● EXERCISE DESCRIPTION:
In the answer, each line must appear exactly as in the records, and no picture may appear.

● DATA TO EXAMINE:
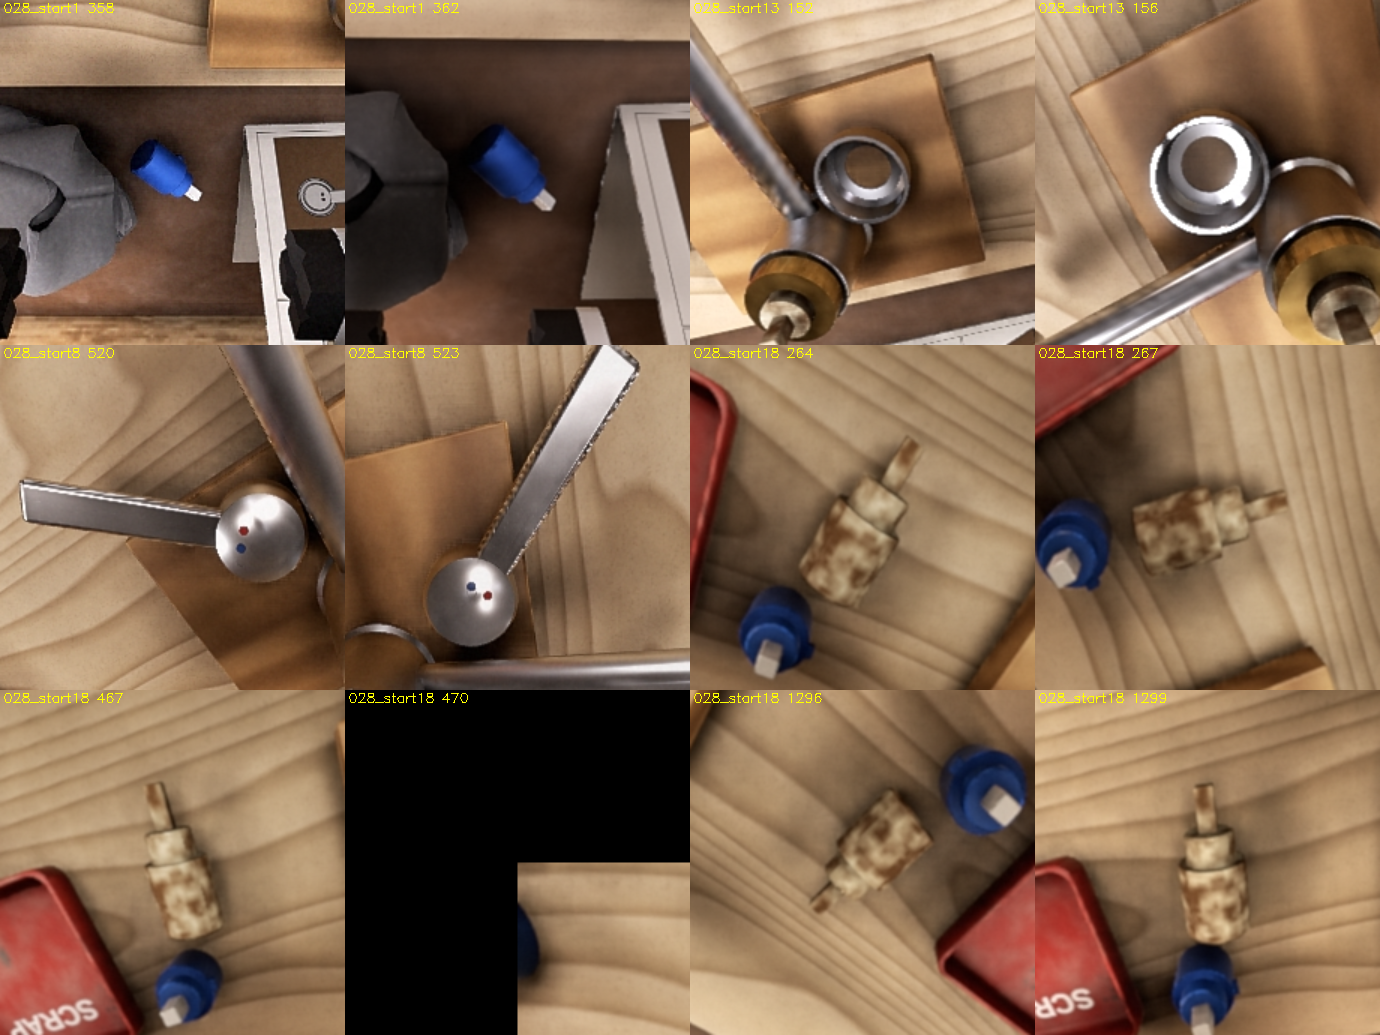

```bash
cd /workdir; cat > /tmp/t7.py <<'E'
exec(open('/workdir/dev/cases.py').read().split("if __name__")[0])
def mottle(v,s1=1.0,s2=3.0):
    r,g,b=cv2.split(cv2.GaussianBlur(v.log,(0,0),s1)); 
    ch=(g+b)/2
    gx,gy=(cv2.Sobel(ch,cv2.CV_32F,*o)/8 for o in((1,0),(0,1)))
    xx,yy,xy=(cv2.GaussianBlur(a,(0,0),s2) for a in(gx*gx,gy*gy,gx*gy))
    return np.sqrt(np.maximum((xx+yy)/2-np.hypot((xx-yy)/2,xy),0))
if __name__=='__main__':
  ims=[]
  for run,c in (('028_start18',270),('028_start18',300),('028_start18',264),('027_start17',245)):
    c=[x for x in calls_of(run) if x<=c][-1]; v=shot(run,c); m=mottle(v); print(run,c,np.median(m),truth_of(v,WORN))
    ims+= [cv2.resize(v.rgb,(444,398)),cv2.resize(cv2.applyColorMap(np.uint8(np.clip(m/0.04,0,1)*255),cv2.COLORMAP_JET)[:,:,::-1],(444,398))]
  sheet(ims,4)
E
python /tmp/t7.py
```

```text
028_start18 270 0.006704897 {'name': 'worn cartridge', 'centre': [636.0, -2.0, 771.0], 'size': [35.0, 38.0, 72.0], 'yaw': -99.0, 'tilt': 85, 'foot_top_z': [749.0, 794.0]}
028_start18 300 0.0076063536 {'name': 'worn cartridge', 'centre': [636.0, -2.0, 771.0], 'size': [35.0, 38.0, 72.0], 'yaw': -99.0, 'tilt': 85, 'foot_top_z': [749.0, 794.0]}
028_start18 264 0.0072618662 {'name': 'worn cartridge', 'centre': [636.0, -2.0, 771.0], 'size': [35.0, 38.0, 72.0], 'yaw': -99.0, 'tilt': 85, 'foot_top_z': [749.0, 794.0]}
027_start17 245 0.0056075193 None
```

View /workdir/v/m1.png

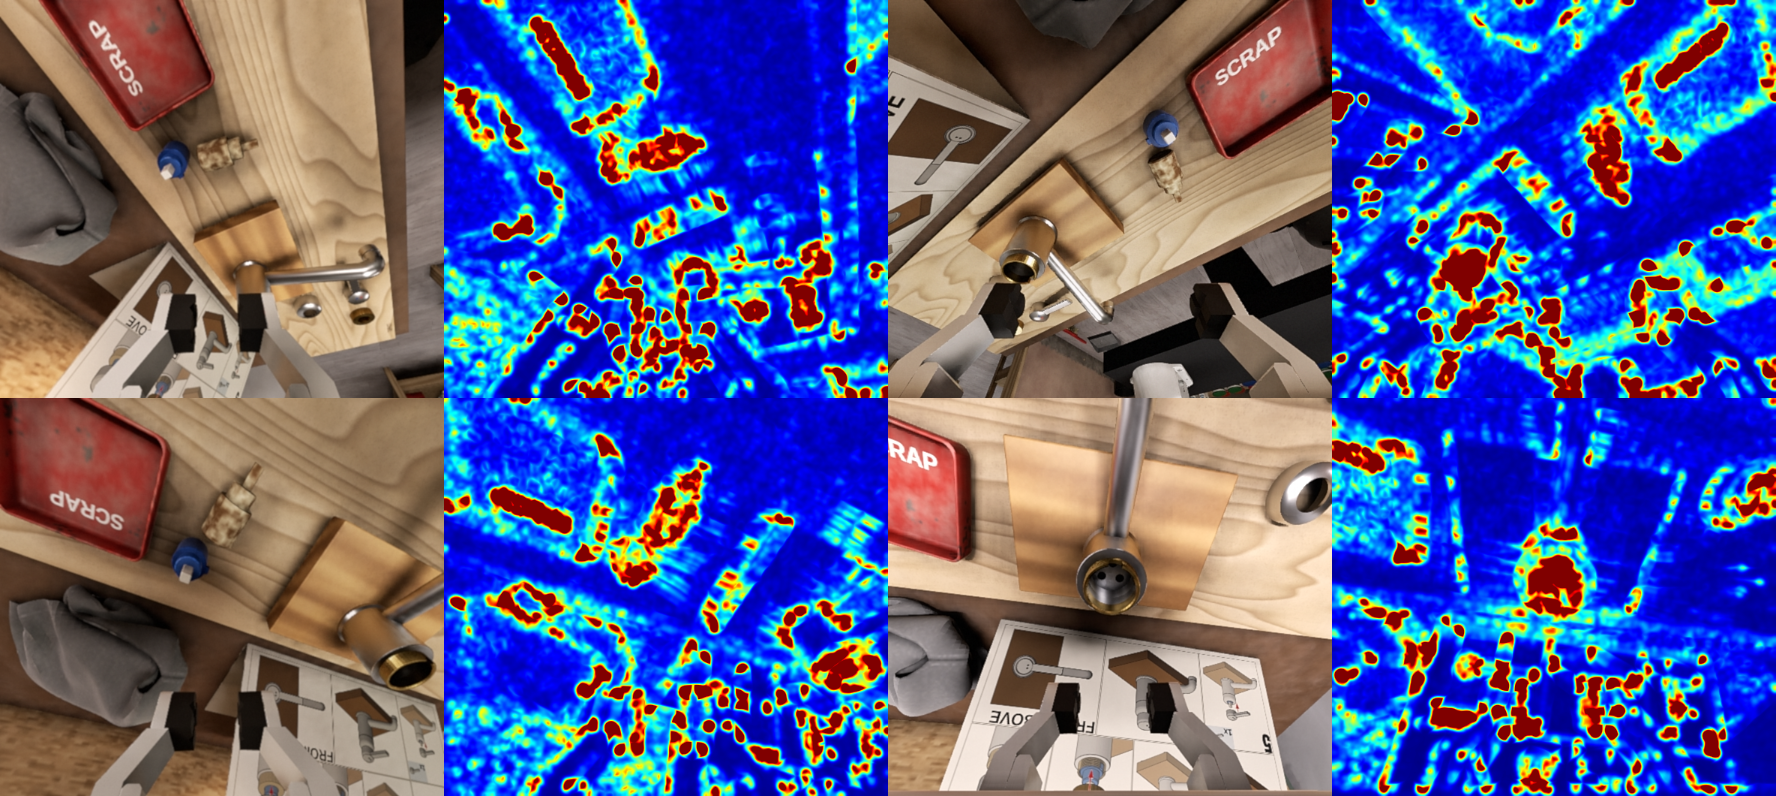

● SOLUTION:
```bash
cd /workdir; cat > /tmp/t7.py <<'E'
exec(open('/workdir/dev/cases.py').read().split("if __name__")[0])
def mottle(v,s1=1.0,s2=3.0):
    r,g,b=cv2.split(cv2.GaussianBlur(v.log,(0,0),s1)); 
    ch=(g+b)/2
    gx,gy=(cv2.Sobel(ch,cv2.CV_32F,*o)/8 for o in((1,0),(0,1)))
    xx,yy,xy=(cv2.GaussianBlur(a,(0,0),s2) for a in(gx*gx,gy*gy,gx*gy))
    return np.sqrt(np.maximum((xx+yy)/2-np.hypot((xx-yy)/2,xy),0))
if __name__=='__main__':
  ims=[]
  for run,c in (('028_start18',270),('028_start18',300),('028_start18',264),('027_start17',245)):
    c=[x for x in calls_of(run) if x<=c][-1]; v=shot(run,c); m=mottle(v); print(run,c,np.median(m),truth_of(v,WORN))
    ims+= [cv2.resize(v.rgb,(444,398)),cv2.resize(cv2.applyColorMap(np.uint8(np.clip(m/0.04,0,1)*255),cv2.COLORMAP_JET)[:,:,::-1],(444,398))]
  sheet(ims,4)
E
python /tmp/t7.py
```

```text
028_start18 270 0.006704897 {'name': 'worn cartridge', 'centre': [636.0, -2.0, 771.0], 'size': [35.0, 38.0, 72.0], 'yaw': -99.0, 'tilt': 85, 'foot_top_z': [749.0, 794.0]}
028_start18 300 0.0076063536 {'name': 'worn cartridge', 'centre': [636.0, -2.0, 771.0], 'size': [35.0, 38.0, 72.0], 'yaw': -99.0, 'tilt': 85, 'foot_top_z': [749.0, 794.0]}
028_start18 264 0.0072618662 {'name': 'worn cartridge', 'centre': [636.0, -2.0, 771.0], 'size': [35.0, 38.0, 72.0], 'yaw': -99.0, 'tilt': 85, 'foot_top_z': [749.0, 794.0]}
027_start17 245 0.0056075193 None
```

View /workdir/v/m1.png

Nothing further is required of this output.